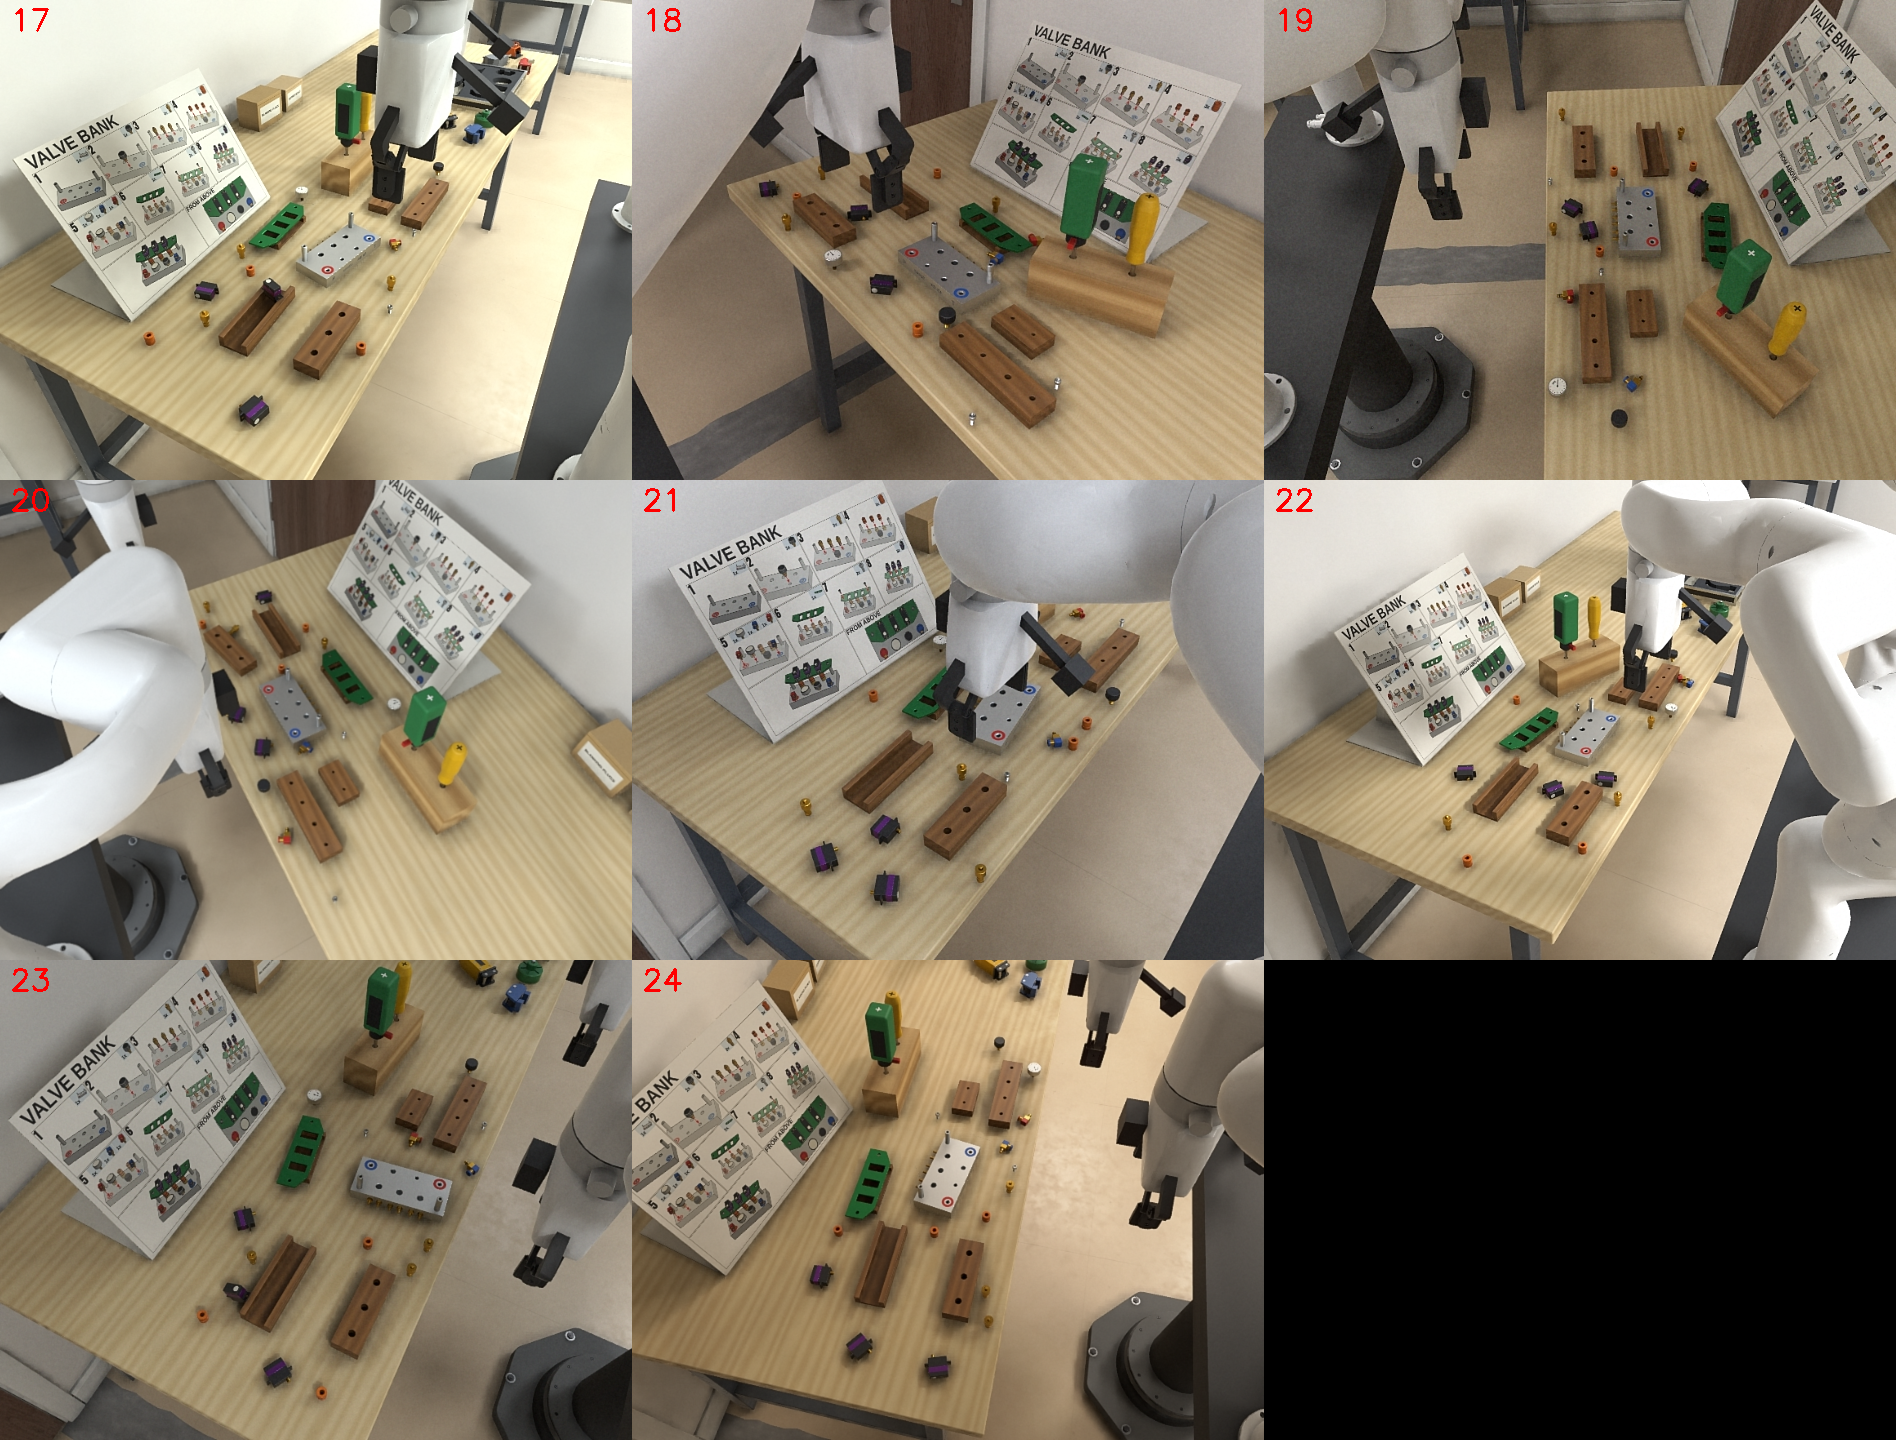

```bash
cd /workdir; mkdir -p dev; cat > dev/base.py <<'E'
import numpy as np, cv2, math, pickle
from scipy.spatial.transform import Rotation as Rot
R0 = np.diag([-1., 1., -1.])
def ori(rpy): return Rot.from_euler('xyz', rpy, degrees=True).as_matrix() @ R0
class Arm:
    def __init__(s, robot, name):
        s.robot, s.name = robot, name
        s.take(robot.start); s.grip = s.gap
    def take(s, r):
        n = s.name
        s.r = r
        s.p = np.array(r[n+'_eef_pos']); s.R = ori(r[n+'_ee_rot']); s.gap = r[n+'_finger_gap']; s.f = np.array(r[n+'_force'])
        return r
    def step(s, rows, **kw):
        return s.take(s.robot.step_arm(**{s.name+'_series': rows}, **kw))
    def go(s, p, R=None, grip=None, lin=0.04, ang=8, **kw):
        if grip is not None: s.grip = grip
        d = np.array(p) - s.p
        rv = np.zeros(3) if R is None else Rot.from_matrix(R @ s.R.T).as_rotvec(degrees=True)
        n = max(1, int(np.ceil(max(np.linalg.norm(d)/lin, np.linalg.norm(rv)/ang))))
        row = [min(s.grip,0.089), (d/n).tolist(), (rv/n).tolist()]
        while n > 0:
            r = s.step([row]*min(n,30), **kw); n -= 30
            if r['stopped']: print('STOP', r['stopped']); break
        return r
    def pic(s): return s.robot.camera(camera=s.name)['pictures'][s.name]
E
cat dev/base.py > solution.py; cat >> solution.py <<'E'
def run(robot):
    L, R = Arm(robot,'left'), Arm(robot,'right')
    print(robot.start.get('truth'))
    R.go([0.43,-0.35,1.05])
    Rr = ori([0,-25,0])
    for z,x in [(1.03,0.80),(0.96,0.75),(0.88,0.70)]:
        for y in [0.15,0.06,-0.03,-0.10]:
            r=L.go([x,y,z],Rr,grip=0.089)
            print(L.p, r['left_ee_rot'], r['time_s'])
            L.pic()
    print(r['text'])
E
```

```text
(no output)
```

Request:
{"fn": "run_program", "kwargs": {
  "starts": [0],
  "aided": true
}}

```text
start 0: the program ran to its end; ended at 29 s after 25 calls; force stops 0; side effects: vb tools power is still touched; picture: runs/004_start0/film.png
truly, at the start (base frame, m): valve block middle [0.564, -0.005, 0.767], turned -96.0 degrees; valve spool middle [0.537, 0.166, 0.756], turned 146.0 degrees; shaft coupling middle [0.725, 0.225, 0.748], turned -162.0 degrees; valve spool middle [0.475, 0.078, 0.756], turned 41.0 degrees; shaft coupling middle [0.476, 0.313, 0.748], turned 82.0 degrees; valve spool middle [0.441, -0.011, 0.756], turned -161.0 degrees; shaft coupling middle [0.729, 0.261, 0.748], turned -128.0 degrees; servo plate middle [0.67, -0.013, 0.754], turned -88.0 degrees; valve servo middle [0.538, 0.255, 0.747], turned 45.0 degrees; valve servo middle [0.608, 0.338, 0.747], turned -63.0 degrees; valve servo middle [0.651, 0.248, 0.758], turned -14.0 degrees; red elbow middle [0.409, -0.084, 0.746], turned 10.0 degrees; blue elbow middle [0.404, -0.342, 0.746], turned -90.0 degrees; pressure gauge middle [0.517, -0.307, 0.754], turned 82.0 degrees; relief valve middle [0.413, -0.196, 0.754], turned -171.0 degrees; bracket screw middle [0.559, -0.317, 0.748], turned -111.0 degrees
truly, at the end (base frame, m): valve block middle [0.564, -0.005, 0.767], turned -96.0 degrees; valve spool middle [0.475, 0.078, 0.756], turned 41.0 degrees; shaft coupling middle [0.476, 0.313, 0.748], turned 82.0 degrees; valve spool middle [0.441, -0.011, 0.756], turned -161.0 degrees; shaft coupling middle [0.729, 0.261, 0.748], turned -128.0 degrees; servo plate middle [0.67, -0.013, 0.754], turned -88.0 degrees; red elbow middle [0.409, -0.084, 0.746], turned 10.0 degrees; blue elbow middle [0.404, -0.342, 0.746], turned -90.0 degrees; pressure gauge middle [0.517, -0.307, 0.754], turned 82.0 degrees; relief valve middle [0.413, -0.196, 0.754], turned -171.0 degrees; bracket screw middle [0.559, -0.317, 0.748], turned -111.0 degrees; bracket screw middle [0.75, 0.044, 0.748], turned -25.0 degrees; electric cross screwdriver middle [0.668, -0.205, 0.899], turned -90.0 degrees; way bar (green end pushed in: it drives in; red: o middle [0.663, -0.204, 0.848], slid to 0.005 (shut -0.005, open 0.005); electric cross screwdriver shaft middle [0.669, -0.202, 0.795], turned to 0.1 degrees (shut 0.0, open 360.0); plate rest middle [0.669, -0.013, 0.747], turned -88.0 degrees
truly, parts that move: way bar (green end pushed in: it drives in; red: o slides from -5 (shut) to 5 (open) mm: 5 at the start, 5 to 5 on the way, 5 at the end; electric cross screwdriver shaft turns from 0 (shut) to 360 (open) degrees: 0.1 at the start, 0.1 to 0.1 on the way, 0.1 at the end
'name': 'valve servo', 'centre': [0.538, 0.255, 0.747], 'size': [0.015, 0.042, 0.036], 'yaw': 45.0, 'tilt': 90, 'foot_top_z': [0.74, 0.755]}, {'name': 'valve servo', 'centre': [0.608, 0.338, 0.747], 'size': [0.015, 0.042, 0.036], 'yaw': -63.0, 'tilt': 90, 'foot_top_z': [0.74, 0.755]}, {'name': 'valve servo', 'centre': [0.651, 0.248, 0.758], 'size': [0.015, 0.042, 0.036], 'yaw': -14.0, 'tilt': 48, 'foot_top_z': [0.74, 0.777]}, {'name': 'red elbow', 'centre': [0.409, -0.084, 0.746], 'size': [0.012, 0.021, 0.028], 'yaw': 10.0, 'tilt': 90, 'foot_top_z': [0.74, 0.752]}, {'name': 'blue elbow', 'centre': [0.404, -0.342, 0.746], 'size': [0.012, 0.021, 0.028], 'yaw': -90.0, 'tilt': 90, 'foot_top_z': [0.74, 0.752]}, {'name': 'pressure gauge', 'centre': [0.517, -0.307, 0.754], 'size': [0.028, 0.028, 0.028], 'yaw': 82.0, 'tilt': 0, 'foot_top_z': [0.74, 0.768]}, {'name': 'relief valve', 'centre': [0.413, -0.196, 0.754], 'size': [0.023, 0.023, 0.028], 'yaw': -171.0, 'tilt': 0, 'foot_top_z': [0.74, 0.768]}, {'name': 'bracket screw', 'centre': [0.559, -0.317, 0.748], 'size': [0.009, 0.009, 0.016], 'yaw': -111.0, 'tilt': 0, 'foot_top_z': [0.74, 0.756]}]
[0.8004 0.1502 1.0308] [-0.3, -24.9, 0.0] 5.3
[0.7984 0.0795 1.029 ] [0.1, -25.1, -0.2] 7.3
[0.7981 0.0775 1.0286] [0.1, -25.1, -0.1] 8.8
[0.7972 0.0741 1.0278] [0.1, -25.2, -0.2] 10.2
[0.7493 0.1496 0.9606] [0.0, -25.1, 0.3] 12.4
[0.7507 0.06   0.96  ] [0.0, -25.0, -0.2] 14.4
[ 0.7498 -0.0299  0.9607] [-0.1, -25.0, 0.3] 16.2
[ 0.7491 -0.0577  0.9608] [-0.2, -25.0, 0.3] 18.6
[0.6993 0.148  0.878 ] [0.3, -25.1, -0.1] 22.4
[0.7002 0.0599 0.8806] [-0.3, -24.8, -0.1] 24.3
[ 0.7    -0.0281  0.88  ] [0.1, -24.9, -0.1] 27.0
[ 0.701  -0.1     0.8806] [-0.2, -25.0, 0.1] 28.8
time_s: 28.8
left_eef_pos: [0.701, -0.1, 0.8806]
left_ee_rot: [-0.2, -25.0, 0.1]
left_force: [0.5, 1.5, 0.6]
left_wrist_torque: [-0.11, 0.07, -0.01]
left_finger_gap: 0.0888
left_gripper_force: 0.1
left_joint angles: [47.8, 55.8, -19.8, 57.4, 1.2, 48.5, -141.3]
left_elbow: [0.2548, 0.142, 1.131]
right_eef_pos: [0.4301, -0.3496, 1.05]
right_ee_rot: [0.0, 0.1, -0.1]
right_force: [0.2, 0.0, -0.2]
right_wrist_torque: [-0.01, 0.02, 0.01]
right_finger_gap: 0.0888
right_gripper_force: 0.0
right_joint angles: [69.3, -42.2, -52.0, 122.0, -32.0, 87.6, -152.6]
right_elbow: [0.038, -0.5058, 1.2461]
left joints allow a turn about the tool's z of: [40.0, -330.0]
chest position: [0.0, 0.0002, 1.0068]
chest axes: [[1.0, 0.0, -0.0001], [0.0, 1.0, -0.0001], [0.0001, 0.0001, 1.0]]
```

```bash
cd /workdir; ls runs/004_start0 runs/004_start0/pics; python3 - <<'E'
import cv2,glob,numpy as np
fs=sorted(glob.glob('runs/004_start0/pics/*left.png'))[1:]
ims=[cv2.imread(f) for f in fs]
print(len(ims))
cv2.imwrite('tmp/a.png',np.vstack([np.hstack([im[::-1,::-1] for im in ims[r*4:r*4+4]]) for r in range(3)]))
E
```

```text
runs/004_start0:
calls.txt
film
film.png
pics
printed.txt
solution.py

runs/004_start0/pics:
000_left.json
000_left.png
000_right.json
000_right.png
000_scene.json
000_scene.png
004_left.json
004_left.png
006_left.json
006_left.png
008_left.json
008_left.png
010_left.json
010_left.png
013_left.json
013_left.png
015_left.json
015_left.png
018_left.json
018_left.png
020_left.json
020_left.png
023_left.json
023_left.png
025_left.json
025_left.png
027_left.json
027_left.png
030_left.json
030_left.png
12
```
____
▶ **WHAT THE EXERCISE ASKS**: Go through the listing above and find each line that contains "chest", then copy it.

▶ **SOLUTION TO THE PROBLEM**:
chest position: [0.0, 0.0002, 1.0068]
chest axes: [[1.0, 0.0, -0.0001], [0.0, 1.0, -0.0001], [0.0001, 0.0001, 1.0]]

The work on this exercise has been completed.